Senator of the Congress of the Union for Baja California
- In office 1 September 2018 – 31 August 2024 Serving with Gerardo Novelo Osuna and Alejandra León Gastélum
- Preceded by: Marco Antonio Blásquez Salinas

Personal details
- Born: Gina Andrea Cruz Blackledge 8 July 1969 (age 57) Mexicali, Baja California, Mexico
- Party: PAN
- Education: Autonomous University of Baja California
- Occupation: Politician

= Gina Cruz Blackledge =

Mexican politician

Gina Andrea Cruz Blackledge (born 8 July 1969) is a Mexican lawyer and politician from the National Action Party (PAN).
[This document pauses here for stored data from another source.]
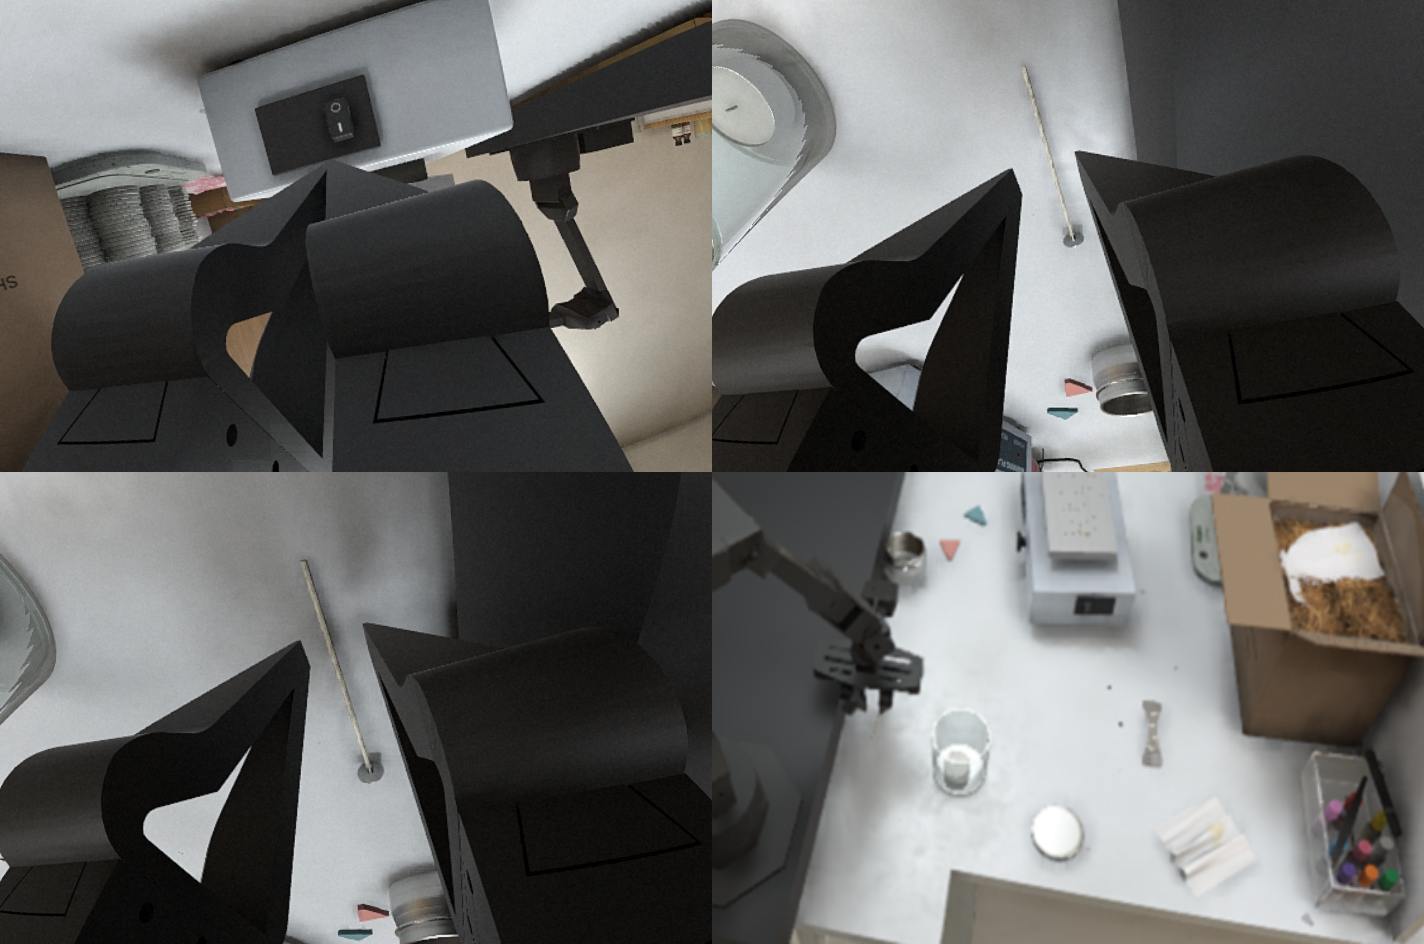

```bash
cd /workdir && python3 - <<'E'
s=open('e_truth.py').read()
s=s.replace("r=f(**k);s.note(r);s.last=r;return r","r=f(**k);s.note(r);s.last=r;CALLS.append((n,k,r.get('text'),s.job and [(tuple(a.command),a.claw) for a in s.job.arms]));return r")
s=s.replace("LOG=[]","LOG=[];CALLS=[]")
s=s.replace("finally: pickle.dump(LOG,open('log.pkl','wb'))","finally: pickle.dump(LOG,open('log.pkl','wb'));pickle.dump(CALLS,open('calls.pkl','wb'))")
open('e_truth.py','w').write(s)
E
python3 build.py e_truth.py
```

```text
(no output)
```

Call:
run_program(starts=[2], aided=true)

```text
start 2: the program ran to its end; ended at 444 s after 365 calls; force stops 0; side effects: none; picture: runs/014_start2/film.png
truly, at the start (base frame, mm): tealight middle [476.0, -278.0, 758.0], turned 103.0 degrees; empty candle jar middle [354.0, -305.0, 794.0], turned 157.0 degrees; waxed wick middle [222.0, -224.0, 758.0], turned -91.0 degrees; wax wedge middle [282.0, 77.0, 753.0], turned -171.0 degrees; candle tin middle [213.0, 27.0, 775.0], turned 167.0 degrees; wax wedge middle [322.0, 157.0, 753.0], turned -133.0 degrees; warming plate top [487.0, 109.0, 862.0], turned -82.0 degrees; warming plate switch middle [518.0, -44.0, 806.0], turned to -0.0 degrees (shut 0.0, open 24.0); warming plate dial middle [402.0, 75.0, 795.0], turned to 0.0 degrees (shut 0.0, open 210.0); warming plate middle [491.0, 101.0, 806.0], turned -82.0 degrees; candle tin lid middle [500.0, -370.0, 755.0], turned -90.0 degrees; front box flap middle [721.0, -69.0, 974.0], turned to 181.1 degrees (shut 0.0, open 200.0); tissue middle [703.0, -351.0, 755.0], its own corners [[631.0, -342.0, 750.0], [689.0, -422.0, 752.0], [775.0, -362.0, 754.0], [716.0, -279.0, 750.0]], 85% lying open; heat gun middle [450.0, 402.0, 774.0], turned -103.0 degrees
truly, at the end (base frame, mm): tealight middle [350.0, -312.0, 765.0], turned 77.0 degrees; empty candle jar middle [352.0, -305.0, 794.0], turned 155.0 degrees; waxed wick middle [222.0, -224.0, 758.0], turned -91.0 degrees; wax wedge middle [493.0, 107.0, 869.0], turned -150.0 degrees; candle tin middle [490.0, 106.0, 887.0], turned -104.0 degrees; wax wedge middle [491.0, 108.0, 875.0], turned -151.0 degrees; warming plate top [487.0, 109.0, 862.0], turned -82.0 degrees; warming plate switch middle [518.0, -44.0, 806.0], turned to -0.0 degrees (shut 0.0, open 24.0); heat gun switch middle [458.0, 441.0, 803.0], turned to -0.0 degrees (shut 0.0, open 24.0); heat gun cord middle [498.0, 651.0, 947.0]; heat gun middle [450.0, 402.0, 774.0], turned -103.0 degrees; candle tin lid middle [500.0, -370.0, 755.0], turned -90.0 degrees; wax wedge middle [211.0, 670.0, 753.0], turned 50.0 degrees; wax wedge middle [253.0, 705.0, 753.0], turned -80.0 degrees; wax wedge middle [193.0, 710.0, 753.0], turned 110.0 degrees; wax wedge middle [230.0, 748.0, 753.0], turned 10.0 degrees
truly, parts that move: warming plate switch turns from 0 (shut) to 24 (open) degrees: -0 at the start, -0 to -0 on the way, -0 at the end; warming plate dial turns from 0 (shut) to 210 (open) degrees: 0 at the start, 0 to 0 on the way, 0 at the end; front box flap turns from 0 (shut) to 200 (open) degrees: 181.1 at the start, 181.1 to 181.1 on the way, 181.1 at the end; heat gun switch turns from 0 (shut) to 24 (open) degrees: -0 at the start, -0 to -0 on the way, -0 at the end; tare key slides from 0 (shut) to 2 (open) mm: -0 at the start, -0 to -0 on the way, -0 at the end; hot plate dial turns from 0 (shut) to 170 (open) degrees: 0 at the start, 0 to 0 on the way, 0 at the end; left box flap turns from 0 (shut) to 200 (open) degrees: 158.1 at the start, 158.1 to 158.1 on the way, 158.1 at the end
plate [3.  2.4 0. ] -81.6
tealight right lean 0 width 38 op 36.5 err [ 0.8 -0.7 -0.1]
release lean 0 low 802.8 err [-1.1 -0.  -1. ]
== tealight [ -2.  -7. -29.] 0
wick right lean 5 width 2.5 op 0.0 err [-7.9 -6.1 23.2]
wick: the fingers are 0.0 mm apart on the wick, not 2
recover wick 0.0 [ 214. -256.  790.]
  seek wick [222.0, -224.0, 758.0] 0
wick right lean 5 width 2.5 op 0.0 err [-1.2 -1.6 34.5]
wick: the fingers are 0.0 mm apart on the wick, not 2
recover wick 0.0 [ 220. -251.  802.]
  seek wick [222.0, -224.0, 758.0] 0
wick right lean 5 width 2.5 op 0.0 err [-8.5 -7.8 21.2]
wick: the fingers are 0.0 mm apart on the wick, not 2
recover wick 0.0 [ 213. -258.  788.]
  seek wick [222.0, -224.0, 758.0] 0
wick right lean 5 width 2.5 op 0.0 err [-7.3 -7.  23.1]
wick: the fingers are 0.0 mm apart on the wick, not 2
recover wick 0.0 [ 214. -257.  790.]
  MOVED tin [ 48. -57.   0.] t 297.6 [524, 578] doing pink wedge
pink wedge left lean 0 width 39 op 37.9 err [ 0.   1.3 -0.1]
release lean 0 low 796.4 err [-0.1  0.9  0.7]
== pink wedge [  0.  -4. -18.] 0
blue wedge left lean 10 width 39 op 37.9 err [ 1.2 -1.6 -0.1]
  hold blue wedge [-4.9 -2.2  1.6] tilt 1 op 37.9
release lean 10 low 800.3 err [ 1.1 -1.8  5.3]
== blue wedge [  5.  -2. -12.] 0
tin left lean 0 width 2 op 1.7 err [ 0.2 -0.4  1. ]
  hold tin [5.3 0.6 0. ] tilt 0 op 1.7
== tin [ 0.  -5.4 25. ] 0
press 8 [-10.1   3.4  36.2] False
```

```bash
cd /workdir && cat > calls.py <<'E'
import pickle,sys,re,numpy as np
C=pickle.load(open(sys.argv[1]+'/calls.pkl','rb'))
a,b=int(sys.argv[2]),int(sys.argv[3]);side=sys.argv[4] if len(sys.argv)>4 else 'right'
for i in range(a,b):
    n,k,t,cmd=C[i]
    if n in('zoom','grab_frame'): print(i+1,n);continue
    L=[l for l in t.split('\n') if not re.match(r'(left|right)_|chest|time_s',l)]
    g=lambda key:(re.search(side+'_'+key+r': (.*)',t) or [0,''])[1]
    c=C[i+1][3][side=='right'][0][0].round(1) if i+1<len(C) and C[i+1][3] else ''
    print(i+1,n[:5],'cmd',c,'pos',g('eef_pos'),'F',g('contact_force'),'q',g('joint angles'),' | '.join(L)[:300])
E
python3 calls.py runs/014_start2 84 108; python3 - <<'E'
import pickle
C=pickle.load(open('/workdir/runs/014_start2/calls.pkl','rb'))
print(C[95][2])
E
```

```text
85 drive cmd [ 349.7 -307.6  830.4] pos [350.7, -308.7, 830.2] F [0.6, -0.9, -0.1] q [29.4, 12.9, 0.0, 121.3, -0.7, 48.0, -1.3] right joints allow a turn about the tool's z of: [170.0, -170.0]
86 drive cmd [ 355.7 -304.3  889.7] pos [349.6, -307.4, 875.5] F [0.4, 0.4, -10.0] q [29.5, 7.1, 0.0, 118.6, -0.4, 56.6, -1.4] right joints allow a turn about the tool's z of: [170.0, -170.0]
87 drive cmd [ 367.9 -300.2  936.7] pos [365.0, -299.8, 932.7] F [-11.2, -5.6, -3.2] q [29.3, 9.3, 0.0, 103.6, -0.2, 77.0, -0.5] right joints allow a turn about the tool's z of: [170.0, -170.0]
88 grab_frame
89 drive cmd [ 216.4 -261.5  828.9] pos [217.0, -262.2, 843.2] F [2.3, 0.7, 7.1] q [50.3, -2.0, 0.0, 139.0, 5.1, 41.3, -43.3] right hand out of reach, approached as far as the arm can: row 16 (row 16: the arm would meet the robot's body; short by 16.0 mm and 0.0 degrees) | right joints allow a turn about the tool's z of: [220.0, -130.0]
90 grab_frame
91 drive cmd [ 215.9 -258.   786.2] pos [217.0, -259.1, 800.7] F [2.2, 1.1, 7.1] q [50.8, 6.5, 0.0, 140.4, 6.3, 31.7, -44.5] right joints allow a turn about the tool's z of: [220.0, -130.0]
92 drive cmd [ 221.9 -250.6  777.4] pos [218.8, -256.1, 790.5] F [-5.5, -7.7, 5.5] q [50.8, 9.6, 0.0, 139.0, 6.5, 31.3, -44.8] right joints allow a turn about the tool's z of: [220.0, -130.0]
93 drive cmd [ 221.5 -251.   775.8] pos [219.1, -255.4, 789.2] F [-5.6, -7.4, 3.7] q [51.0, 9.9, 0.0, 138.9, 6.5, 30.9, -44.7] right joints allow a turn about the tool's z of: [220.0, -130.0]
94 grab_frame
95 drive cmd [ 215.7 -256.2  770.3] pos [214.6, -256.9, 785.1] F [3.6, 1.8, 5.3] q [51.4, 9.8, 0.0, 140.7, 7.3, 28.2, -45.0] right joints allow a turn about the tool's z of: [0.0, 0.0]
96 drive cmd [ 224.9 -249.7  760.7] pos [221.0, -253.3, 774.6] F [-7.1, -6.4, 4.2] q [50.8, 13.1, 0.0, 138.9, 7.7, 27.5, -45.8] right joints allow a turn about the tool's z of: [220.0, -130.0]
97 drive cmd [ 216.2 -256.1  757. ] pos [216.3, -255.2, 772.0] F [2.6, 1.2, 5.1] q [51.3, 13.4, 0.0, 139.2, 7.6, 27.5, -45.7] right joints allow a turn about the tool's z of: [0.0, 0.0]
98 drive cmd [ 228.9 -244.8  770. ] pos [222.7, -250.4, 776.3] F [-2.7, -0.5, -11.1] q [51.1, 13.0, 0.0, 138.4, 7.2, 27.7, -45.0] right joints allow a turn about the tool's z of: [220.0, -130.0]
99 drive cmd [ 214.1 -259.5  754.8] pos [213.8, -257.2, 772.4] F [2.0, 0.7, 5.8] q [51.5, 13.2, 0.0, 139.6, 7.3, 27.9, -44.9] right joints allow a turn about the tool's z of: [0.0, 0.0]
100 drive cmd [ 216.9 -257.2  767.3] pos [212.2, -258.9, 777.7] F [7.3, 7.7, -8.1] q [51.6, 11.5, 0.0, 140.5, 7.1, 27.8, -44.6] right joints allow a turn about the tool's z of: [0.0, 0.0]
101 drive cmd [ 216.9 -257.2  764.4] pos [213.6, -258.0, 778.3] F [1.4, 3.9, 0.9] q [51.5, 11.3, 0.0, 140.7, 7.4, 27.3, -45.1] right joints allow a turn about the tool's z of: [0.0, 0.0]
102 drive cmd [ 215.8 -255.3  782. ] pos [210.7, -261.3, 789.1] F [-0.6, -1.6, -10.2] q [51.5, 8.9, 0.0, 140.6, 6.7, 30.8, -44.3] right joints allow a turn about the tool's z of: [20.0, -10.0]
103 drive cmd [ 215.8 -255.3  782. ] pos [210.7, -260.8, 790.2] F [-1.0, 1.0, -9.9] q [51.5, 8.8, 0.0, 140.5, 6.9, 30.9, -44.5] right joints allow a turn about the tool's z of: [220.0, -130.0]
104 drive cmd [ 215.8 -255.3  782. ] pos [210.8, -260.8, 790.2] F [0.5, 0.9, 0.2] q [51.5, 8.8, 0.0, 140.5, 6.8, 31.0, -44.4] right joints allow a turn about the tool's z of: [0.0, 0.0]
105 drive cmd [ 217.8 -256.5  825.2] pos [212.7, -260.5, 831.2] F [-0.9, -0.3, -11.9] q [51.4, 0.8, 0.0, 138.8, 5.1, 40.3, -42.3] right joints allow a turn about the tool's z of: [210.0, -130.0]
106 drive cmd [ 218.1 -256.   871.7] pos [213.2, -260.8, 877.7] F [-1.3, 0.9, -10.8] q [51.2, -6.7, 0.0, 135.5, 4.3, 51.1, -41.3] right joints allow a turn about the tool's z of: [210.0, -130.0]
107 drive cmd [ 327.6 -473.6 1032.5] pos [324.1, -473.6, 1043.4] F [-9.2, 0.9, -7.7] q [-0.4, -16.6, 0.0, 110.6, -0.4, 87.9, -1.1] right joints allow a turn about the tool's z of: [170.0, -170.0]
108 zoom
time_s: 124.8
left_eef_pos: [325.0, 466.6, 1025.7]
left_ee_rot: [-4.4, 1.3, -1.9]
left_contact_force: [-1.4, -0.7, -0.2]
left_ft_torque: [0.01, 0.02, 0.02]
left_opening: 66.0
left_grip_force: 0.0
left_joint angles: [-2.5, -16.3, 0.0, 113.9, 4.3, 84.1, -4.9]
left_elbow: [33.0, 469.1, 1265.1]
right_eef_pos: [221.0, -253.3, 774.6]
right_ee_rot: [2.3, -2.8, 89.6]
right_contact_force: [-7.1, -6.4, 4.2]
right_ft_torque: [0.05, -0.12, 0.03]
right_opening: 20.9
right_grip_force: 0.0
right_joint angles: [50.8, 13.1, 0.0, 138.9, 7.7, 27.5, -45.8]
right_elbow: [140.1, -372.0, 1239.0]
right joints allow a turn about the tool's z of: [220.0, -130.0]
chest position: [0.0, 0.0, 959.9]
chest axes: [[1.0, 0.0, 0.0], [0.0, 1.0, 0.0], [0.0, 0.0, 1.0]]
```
She served as a senator for Baja California from 2018 to 2024.

== Early life ==
Cruz Blackledge was born on 8 July 1969 in Mexicali, Baja California. She graduated from the Autonomous University of Baja California in 1992.

== Career ==
Cruz joined the National Action Party in 1990.

She sat in the Chamber of Deputies in 2002 (as the alternate of Bernardo Borbón Vilches, a plurinominal deputy for the first region), and from 2015 to 2018 as a first-region plurinominal deputy.

She was elected to the Senate for the state of Baja California's third seat in the 2018 general election.